Coated bonds on this area have a brief and restricted observe file. Panama was the primary nation to see a coated bond issuance in October 2012. Because it doesn’t have a devoted authorized framework, coated bonds had been primarily based on contractual agreements. Chile additionally noticed restricted and regionally distributed coated bond issuance previously.

One issue stopping monetary establishments within the area from issuing coated bonds is the shortage of a devoted authorized framework. Nevertheless, issues are altering due to the legislative developments in Brazil. If coated bonds show profitable there, we may even see different nations within the area comply with its lead.


In October 2014, Brazil enacted Provisional Measure No. 656, which outlined a framework for Brazilian native coated bonds (“letra imobiliária garantida”; LIGs), and which grew to become Legislation No. 13,097 in January 2015. From the standpoint of the authorized safety afforded to coated bondholders by the Brazilian framework in case of issuer insolvency, we imagine the brand new regime may permit a coated bond program to be rated above the issuer credit standing below our coated bonds standards (see “A Nearer Look At The Brazilian Coated Bond Framework,” revealed on Dec. 6, 2016).

Banks solely started issuing LIGs after the presidential election of 2018, with personal home placements. On the finish of 2020, the Brazilian Securities Change Fee allowed public placements for LIGs, which may additional assist home issuance. The market continues to be ready for authorized and regulatory clarification on how worldwide issuances might be accomplished. As soon as this clarification is obtained, we imagine that Brazilian banks will attempt to situation offshore LIGs focusing on international traders.



Morocco was the primary nation within the area to launch draft coated bond laws (see “Morocco Seems to be To Coated Bonds To Help Housing Finance,” revealed on Might 8, 2013). Nevertheless, it has not but authorized the ultimate regulation, which is a testomony to the difficulties encountered within the legislative course of.

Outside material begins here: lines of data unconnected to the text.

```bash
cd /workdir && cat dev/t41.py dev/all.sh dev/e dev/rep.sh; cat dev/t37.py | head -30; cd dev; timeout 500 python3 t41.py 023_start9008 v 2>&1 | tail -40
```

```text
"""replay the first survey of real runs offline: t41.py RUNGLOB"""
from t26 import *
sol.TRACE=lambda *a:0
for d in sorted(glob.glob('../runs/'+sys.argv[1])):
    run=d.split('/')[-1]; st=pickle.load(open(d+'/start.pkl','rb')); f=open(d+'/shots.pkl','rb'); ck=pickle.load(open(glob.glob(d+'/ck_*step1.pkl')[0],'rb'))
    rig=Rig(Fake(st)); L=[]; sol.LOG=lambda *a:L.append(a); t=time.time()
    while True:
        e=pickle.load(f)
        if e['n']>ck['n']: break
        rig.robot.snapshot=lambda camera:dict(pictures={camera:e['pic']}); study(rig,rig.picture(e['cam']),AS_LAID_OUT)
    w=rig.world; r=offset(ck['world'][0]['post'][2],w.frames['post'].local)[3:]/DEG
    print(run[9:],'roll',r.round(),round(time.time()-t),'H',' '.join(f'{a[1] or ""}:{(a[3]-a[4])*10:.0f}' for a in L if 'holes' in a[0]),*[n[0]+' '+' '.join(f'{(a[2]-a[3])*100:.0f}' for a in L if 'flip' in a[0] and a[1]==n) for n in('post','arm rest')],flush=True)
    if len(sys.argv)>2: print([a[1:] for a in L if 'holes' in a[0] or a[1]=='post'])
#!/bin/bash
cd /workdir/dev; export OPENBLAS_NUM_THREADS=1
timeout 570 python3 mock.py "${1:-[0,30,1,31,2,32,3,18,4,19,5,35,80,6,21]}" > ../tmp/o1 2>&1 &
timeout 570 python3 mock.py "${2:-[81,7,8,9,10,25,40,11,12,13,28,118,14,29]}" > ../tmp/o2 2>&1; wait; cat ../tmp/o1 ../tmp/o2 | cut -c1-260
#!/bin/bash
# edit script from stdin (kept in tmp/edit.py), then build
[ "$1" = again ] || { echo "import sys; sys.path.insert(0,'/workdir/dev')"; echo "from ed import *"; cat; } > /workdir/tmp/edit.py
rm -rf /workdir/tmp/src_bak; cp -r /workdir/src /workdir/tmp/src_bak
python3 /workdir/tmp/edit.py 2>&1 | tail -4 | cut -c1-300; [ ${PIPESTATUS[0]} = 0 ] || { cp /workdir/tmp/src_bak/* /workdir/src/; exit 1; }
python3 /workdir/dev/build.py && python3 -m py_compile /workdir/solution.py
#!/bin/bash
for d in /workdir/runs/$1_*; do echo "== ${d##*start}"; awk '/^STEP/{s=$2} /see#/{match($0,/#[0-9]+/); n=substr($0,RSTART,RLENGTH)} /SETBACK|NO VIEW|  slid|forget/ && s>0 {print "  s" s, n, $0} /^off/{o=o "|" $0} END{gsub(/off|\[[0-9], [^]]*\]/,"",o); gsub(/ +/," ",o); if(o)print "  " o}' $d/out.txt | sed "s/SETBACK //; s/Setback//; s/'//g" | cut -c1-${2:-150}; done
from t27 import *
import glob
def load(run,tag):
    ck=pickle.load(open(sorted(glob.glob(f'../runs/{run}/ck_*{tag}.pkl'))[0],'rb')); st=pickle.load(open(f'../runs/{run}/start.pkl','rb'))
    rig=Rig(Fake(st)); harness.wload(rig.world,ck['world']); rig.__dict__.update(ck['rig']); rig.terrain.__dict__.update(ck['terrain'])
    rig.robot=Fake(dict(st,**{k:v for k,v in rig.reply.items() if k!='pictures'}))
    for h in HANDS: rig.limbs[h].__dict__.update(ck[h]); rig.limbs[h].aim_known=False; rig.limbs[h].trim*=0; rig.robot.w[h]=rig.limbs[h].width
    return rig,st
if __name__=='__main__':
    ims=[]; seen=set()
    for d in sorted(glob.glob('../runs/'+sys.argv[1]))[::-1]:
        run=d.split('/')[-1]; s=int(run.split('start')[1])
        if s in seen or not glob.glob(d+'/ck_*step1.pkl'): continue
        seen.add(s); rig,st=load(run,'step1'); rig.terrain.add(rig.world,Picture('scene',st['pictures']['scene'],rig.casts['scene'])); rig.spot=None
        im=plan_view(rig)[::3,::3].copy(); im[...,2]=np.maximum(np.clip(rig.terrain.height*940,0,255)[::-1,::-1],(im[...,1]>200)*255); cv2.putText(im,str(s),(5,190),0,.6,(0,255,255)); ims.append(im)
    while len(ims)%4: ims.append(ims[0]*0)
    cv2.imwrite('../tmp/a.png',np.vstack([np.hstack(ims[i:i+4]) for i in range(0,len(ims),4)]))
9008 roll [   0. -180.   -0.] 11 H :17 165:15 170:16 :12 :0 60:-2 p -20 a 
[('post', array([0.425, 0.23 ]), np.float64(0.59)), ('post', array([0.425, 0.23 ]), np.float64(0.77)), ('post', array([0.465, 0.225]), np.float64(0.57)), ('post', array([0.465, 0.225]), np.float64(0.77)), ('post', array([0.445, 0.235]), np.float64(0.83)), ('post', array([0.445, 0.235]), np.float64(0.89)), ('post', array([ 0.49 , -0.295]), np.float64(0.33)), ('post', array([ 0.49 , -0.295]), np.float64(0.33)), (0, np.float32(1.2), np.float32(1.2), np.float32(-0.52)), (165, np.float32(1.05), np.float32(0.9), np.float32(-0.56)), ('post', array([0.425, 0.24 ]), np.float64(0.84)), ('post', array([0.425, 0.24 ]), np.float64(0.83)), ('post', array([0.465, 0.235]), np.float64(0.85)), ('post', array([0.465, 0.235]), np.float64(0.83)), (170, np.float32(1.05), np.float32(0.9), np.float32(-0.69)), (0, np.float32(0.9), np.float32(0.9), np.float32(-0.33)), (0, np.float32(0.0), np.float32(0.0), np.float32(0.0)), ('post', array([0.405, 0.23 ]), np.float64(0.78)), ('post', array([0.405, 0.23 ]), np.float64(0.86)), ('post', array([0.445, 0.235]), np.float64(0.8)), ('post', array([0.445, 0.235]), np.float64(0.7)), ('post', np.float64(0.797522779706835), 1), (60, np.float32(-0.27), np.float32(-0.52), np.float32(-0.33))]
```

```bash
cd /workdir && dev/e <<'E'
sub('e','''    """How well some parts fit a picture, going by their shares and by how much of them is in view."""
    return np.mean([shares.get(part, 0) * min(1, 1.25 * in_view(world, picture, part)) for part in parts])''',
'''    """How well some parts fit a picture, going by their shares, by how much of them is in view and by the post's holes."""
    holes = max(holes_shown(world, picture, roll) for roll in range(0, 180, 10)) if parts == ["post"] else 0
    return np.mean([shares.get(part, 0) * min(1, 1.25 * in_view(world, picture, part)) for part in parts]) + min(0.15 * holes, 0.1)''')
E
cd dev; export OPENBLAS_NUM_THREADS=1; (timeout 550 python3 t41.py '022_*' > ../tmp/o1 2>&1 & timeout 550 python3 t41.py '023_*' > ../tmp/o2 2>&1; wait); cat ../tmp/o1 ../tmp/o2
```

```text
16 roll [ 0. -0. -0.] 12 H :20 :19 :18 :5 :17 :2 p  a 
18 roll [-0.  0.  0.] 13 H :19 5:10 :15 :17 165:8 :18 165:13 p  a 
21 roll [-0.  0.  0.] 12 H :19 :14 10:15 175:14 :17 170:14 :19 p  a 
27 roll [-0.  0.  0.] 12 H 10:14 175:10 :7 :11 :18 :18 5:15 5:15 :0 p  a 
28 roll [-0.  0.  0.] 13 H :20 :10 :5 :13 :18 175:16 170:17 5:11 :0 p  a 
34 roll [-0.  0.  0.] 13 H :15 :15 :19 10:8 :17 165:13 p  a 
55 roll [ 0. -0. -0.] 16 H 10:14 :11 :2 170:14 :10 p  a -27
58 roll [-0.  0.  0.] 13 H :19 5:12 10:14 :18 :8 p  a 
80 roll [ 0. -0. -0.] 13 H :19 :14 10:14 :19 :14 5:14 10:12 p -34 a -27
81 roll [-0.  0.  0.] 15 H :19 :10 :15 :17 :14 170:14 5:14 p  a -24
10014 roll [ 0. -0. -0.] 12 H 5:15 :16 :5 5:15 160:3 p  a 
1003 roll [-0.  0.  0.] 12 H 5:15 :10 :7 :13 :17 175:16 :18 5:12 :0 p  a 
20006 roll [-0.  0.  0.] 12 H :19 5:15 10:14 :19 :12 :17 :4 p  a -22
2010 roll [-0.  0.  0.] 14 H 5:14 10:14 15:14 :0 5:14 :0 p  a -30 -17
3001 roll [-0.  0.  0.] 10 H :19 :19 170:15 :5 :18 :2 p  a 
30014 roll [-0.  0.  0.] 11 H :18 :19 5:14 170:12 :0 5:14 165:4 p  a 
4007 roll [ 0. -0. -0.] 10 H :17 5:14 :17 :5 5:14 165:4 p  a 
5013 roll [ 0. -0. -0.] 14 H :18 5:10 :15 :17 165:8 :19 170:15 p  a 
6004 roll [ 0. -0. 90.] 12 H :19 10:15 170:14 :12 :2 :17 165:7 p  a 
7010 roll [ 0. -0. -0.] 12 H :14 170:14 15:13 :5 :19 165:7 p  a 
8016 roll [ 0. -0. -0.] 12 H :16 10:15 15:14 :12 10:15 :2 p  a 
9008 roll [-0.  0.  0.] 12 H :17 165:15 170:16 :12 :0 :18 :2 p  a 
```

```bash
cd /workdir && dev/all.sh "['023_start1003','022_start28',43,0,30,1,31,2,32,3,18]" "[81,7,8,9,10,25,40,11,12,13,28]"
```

Equally, in 2015, South African regulators thought-about permitting banks to situation coated bonds, within the context of a broader dialogue concerning decision regimes and the anticipated introduction of retail depositor ensures. Nevertheless, home traders stay immune to the thought of coated bonds, attributable to their issues in regards to the potential strain on the pricing of their senior unsecured debt, the losses if an issuer turns into bancrupt, and what may occur to the rankings on this debt. As of right this moment, banks are nonetheless not allowed to situation coated bonds, and we do not anticipate any market improvement in South Africa within the close to future.

S&P World Scores believes there stays excessive, albeit moderating, uncertainty in regards to the evolution of the coronavirus pandemic and its financial results. Vaccine manufacturing is ramping up and rollouts are gathering tempo world wide. Widespread immunization, which can assist pave the best way for a return to extra regular ranges of social and financial exercise, seems to be to be achievable by most developed economies by the top of the third quarter. Nevertheless, some rising markets might solely be capable of obtain widespread immunization by year-end or later. We use these assumptions about vaccine timing in assessing the financial and credit score implications related to the pandemic (see our analysis right here: Because the scenario evolves, we’ll replace our assumptions and estimates accordingly.